The president is notoriously sensitive to mockery about his crowd sizes. It came as no surprise, then, that when photos emerged of rows of empty seats at Trump's first Christmas tree lighting ceremony, his opponents united to cackle about it.
"Nobody showed up!" crowed Joe Scarborough on Morning Joe on Friday morning, with co-host Mike Brzezinski adding for good measure, "That’s a low turnout!"
The comments came largely in response to a photo shared by ABC7 meteorologist Steve Rudin, who posted a photo to Twitter that appeared to show hundreds of empty seats. "The National Tree Lighting ceremony was beautiful this evening — but hard not to notice the empty seats," he wrote alongside the picture.
To be clear, it's anyone's guess how many people actually showed up to President Trump's tree lighting ceremony versus former President Obama's ceremonies. Fox 5 points out that tickets to the event are given out via lottery, and so empty seats are often the fault of people who obtain a ticket and then don't show. Fox 5 also points to one image of Obama's 2015 tree lighting ceremony, which revealed just as many empty seats as in Rudin's photo.
"A lot of empty seats at showtime for the White House Christmas Tree lighting ceremony," photojournalist Don Watrud captioned the photo.
Given the now-infamous incident involving the crowd sizes at Trump's inauguration — which was sparsely attended, according to bird's-eye photos, and yet described by Sean Spicer as "the largest audience ever" at a presidential inauguration — it's easy to see how these jokes were born.
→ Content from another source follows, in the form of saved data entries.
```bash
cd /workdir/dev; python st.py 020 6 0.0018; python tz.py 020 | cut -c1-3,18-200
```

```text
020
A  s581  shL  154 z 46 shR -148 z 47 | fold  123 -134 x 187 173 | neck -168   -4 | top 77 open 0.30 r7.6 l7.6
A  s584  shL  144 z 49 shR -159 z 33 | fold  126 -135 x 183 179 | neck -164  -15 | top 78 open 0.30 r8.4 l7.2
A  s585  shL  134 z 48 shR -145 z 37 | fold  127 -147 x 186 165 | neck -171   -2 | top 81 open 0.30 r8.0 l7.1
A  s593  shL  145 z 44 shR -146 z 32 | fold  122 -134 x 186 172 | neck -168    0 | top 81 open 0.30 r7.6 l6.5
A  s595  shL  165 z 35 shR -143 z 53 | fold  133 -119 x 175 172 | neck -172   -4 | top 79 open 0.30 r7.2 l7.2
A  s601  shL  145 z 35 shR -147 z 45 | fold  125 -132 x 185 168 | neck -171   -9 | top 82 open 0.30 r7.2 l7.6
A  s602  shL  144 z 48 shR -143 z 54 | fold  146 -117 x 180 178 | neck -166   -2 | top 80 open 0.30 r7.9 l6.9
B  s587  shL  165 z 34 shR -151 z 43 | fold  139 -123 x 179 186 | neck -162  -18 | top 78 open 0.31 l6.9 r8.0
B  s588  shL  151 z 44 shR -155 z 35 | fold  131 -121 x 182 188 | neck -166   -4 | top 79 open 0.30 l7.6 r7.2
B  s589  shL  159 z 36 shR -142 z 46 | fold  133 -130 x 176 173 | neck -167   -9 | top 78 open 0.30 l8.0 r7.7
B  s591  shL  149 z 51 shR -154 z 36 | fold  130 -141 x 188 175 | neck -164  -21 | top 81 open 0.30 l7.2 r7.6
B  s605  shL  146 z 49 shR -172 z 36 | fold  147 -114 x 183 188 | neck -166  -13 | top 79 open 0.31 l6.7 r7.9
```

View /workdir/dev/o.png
Obviously, observers on Twitter sandwiched photos of overcrowded moments at past tree ceremonies beside Rudin's photograph, suggesting it was a referendum of sorts of his popularity.
A Stark Distinction
I'm Sensing A Theme
A Comparison With Obama's
Laughing So Hard
Sitting With The Crowd
Traditionally Only Standing Room
TMZ also points out that Trump's Christmas tree lighting bill came to more than Obama's — $101,000 versus $128,000 — and that Obama's bill didn't include a new purchase of bulletproof glass.
There's no evidence that Trump's ceremony was attended by less people than Obama's had been. Although a set amount of tickets are given out ahead of time, as the National Park Service told Fox 5, there's no official tally of how many people attended. Certainly, photos taken from the front row would look vastly different, whether the ceremony was Trump's or Obama's.
Still, that didn't stop Trump's critics from gleefully reveling in the images of a seemingly abandoned ceremony. Said Scarborough, with whom Trump has a well-publicized rivalry: "There were people that did side by side comparisons with last year and this year, and my gosh, last year it really was a mob scene, it shuts Washington down, you can’t move anywhere around the location."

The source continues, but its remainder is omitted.